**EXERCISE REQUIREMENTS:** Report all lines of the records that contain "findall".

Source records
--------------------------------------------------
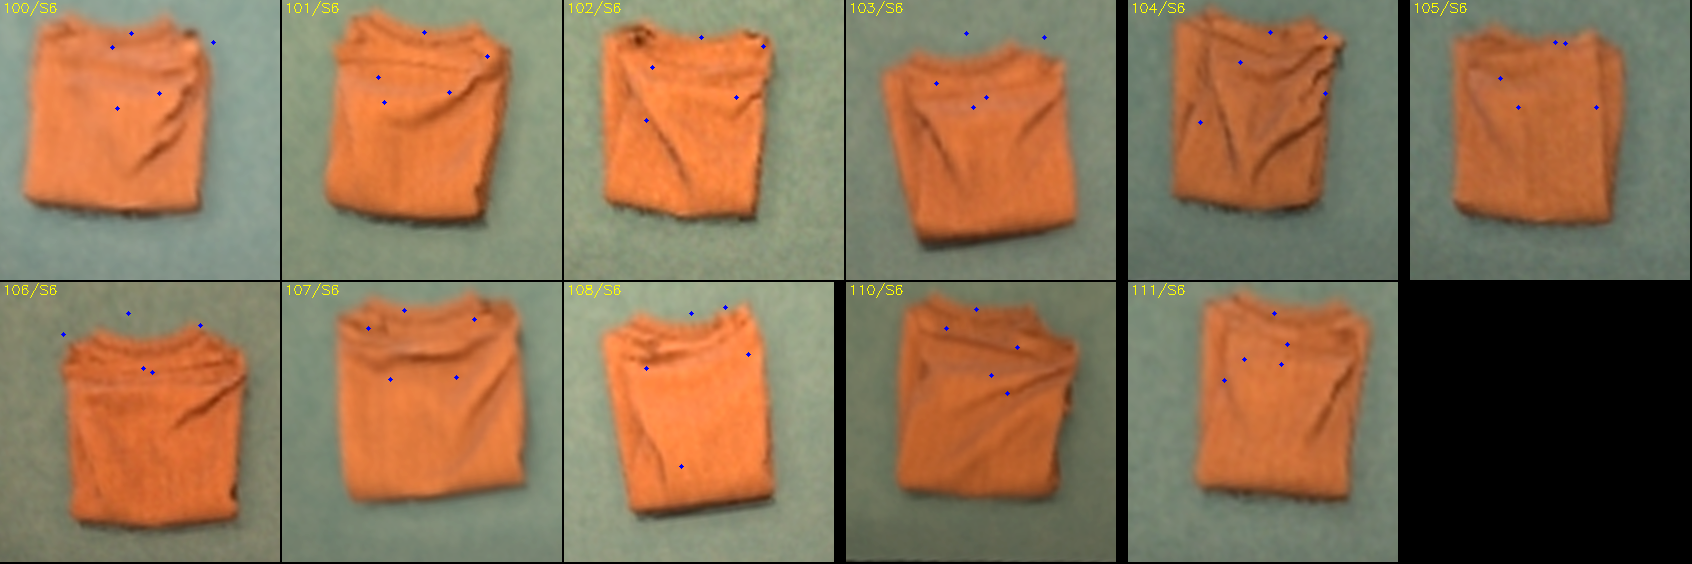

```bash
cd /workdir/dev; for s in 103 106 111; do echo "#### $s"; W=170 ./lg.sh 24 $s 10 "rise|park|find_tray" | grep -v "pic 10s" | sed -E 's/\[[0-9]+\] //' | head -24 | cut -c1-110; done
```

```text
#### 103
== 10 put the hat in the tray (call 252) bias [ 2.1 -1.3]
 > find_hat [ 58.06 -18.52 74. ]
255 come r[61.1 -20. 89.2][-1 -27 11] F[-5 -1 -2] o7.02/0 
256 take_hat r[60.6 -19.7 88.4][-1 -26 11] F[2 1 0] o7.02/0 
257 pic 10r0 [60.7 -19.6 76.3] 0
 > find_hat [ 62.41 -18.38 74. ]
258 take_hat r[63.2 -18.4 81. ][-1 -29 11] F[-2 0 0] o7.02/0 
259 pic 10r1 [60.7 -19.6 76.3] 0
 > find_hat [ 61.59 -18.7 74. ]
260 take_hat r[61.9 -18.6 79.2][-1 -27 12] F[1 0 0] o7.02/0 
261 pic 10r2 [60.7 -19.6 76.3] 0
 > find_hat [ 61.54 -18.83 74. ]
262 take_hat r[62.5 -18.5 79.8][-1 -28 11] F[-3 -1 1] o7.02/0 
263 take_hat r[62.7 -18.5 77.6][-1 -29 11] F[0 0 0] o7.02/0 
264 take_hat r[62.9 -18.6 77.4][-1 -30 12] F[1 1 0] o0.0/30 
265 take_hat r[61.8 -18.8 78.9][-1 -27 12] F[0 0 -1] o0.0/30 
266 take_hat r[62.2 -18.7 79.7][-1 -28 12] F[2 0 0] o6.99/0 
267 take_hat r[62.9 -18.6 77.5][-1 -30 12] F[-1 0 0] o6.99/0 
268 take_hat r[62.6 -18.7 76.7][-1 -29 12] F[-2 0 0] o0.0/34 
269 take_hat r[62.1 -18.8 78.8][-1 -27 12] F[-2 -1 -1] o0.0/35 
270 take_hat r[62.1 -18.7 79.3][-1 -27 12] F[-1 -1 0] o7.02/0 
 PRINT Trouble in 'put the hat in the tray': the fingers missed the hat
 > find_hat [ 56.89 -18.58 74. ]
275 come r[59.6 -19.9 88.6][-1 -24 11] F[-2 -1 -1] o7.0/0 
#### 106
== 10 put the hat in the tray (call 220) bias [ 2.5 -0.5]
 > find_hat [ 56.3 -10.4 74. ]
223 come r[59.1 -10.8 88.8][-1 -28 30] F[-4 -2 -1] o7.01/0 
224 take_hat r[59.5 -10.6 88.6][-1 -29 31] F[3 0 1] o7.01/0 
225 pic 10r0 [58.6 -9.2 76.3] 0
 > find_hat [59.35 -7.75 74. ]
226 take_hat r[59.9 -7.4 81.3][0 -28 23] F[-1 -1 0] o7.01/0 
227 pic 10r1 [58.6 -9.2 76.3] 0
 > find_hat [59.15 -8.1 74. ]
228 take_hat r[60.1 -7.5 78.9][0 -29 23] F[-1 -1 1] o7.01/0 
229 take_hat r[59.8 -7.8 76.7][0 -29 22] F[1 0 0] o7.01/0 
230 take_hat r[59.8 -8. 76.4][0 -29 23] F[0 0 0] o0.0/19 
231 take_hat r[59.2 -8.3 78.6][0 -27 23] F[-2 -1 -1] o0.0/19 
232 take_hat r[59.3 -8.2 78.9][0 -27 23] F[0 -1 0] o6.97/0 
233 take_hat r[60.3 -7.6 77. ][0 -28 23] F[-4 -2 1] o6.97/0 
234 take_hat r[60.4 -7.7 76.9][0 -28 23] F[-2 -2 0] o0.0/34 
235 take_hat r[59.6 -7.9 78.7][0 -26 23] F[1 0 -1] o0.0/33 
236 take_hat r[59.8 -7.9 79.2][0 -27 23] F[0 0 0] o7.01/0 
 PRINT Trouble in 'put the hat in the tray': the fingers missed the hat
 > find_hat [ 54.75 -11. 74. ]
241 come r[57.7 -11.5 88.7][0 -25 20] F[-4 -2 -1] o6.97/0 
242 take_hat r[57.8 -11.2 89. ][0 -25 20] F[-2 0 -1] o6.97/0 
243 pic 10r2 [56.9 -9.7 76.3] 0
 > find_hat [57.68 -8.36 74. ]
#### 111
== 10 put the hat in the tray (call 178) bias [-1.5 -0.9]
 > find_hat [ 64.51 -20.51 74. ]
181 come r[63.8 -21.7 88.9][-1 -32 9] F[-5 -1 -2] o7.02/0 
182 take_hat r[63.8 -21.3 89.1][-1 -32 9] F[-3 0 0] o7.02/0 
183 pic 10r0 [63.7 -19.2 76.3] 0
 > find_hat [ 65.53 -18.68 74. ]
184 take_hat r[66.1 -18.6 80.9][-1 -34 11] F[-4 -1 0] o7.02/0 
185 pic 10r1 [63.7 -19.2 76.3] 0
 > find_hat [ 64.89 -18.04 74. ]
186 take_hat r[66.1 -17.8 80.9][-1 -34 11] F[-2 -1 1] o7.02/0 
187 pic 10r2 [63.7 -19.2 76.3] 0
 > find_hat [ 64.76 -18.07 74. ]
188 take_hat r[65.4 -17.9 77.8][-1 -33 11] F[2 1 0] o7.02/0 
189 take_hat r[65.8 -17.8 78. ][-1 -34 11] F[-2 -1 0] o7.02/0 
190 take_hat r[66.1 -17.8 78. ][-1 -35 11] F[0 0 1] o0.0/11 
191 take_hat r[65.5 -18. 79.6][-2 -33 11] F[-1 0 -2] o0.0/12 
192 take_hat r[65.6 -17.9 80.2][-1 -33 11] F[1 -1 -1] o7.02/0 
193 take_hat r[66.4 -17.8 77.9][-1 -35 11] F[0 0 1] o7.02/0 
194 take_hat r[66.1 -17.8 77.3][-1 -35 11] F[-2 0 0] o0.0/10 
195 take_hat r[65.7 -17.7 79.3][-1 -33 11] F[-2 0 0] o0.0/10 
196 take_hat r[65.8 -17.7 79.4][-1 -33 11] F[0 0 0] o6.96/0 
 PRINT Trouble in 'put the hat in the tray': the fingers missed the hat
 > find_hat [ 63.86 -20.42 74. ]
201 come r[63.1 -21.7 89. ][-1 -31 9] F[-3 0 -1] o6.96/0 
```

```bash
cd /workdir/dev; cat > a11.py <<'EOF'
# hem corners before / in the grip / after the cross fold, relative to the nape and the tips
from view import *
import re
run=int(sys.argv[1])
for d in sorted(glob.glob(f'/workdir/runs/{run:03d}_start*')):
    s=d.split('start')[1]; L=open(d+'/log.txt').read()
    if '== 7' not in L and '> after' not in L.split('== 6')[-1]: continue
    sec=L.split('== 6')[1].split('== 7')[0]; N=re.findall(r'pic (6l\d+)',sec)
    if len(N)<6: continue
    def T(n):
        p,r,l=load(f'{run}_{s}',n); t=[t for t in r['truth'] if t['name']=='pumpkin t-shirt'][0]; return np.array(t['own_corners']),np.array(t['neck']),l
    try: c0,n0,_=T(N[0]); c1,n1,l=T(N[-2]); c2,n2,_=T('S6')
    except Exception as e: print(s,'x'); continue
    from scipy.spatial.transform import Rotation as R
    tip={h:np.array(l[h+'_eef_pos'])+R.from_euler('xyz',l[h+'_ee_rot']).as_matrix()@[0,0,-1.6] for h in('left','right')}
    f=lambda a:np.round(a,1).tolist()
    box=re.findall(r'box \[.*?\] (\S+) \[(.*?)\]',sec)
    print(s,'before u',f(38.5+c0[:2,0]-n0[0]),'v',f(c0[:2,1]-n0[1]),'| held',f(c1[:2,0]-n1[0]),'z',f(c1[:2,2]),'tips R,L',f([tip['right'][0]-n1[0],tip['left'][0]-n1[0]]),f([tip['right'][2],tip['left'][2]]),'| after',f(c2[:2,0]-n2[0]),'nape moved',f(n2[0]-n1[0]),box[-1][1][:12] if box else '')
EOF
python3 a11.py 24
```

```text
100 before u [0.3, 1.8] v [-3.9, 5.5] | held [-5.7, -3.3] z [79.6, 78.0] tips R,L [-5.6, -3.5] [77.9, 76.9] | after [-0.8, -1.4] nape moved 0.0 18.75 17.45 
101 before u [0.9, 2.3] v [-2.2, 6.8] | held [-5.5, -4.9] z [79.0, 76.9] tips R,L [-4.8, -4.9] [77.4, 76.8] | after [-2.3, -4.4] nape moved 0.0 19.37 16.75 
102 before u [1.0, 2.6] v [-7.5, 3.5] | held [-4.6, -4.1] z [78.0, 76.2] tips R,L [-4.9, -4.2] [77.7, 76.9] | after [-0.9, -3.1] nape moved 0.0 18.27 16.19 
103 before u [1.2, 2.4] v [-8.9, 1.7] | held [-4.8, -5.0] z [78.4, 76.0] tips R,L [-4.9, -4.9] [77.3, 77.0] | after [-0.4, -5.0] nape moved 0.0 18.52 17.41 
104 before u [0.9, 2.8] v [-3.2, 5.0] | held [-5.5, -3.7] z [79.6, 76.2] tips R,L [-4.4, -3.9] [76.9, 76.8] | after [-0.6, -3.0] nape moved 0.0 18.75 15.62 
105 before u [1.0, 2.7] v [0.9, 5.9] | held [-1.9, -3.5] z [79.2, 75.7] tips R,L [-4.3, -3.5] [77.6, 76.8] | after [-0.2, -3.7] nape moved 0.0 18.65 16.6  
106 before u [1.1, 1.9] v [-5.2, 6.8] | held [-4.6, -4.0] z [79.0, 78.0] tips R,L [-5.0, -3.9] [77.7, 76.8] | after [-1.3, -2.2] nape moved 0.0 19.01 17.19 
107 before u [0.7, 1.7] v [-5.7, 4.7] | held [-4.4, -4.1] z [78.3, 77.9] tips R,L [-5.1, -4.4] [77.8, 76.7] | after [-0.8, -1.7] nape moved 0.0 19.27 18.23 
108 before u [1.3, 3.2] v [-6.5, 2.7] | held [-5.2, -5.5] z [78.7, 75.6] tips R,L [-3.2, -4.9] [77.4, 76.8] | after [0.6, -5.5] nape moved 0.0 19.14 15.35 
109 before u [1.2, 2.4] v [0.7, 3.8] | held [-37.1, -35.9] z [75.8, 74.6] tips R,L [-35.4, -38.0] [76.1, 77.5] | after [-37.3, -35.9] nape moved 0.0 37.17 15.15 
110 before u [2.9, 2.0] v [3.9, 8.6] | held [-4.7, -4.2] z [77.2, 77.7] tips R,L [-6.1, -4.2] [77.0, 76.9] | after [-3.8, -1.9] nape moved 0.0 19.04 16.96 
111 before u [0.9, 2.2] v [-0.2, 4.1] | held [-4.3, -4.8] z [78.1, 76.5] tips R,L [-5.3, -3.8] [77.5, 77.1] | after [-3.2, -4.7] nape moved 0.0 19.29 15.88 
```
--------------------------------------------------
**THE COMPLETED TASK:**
    sec=L.split('== 6')[1].split('== 7')[0]; N=re.findall(r'pic (6l\d+)',sec)
    box=re.findall(r'box \[.*?\] (\S+) \[(.*?)\]',sec)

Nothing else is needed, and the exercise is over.